Ik kan jeugdspelers het dus niet kwalijk nemen dat ze het proberen, maar als zij daadwerkelijk zo veel talent hebben, kunnen ze het een jaar later met een hogere rating nog een keer proberen. Tegenwoordig is de K-factor 40 voor iedereen onder de achttien en met tot een rating van 2300, dus dat zal snel genoeg gaan. Bovendien haal je met een geen-grenzenmentaliteit het imago van je toernooi omlaag; als titelhouder krijg je wel andere aanbiedingen en niemand zit te wachten om tegen iemand te spelen van wie je alleen kunt verliezen.  

Zowel in Dieren als in Leiden heb ik geweigerd de laatste partij te spelen. Natuurlijk is het niet leuk is voor mijn tegenstander, maar je moet ergens een grens trekken en op een gegeven moment ben je er ook klaar mee. Weinigen namen het me in dank af, maar iedereen heeft wel principes die minder populair zijn. 

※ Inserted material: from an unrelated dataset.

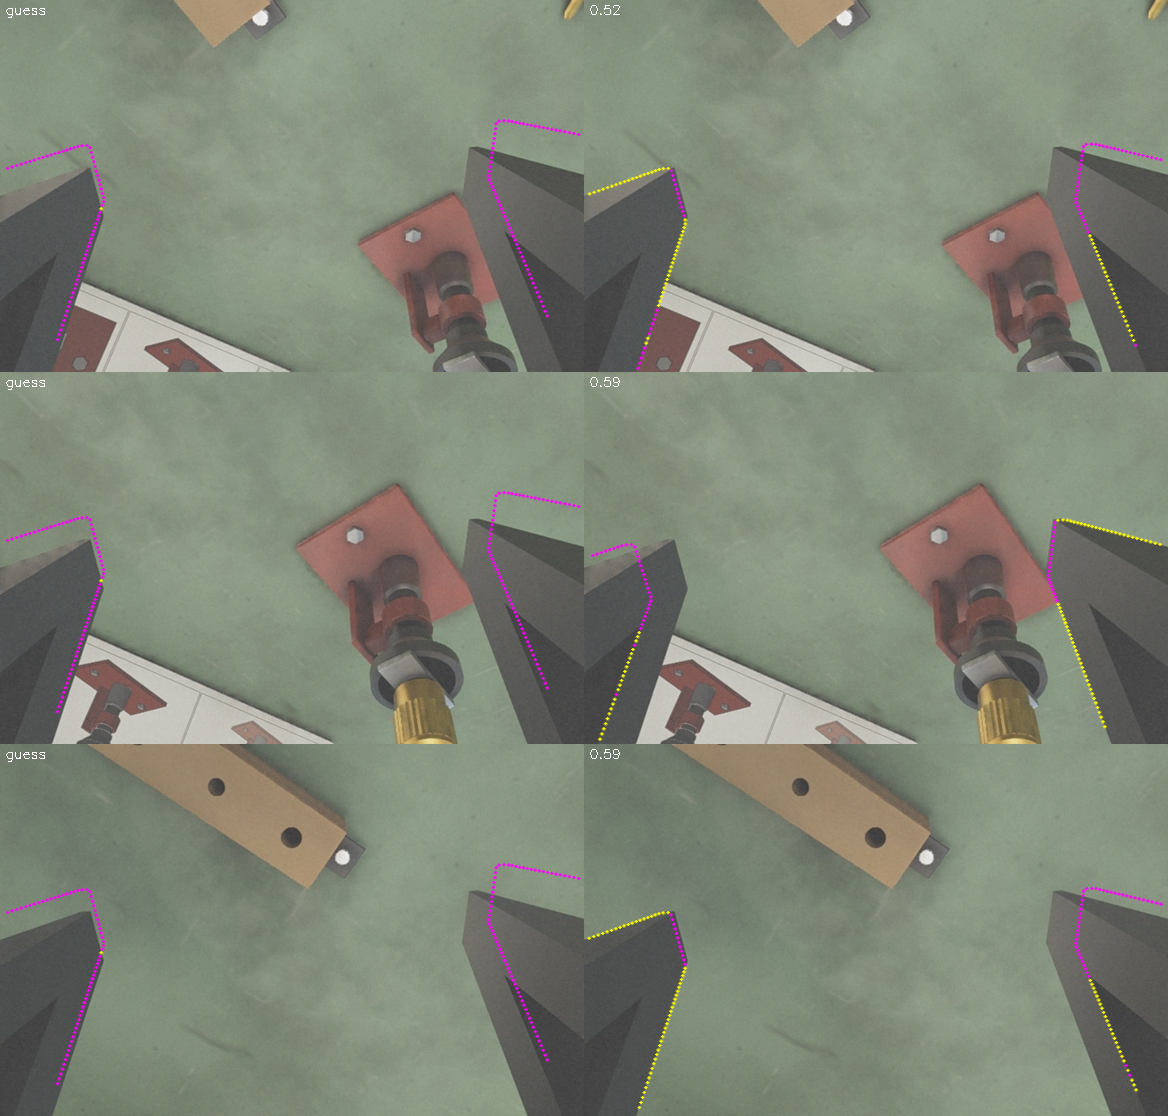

Toen ik in een boze e-mail verklaarde dat het de taak van de toernooiorganisatie is om regels op te stellen en te handhaven, kreeg ik als antwoord dat één klacht onvoldoende was om van het beleid af te wijken. De trainers van deze jeugdspelers hadden immers dispensatie aangevraagd, hoewel het bij niemand was opgekomen om deze verzoeken af te wijzen. Blijkbaar gebruik ik geen goede argumenten, enkel en alleen maar omdat ik de enige ben die ze gebruikt. Helaas is de millennialmentaliteit om iedereen het maar naar zijn zin te maken nu ook doorgedrongen in de sigarenkamertjes van het meubilair. Had ik dat stereotype in een eerdere column maar niet afgekraakt…

Zyon Kollen

FM Zyon Kollen schaakt in de Meesterklasse voor Charlois Europoort en komt in de Bundesliga uit voor SV Lingen. Zijn beste resultaat is het winnen van het SPA Chess toernooi in Amsterdam in 2018. De 24-jarige Kollen (rating 2347) studeert Midden-Oostenstudies in Leiden. Behalve een schaakknobbel heeft Kollen ook een talenknobbel: hij spreekt zes talen vloeiend, waaronder Fins , Zweeds en Portugees. Naast studeren geeft Kollen ook schaakles, verzamelt én maakt zelf schaakspellen en schrijft geregeld recensies over schaakboeken op schaaksite.nl. De column van Kollen verschijnt dagelijks op speeldagen rond 12 uur ’s ochtends in het Nederlands én Engels op de website van het Schaakfestival.